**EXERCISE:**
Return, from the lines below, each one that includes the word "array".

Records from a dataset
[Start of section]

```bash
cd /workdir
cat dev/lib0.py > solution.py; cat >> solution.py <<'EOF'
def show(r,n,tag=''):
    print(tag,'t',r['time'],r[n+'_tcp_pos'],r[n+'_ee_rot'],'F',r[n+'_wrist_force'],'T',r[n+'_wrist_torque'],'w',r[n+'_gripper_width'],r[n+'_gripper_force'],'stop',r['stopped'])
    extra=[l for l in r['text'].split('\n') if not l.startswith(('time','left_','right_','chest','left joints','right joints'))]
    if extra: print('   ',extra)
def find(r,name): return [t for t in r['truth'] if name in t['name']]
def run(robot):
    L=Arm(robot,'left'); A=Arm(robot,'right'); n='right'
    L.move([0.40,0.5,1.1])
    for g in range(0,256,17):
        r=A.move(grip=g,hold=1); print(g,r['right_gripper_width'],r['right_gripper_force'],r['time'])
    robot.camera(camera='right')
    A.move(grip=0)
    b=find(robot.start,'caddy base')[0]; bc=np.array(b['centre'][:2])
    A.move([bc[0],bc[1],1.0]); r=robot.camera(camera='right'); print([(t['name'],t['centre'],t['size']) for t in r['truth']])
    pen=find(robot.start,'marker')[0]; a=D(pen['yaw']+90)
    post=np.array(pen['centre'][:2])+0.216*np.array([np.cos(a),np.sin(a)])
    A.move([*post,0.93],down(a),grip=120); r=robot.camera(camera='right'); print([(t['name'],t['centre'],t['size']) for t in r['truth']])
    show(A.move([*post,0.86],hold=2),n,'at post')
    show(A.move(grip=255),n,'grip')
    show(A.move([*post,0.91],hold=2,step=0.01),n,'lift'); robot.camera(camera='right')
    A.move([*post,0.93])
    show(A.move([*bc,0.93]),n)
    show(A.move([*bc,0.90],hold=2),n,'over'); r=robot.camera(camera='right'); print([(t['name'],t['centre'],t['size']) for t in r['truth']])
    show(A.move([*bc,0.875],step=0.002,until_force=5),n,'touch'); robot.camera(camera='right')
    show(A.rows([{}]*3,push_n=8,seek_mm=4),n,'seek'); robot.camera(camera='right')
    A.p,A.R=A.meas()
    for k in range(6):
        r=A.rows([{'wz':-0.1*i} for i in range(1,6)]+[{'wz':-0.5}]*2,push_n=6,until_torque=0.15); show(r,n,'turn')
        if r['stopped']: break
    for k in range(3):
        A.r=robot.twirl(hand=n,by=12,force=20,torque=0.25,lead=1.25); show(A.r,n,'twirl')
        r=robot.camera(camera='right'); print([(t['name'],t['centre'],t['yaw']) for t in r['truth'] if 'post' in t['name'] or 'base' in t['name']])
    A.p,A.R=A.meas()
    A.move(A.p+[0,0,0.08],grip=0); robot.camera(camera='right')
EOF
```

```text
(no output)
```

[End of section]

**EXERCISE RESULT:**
    b=find(robot.start,'caddy base')[0]; bc=np.array(b['centre'][:2])
    post=np.array(pen['centre'][:2])+0.216*np.array([np.cos(a),np.sin(a)])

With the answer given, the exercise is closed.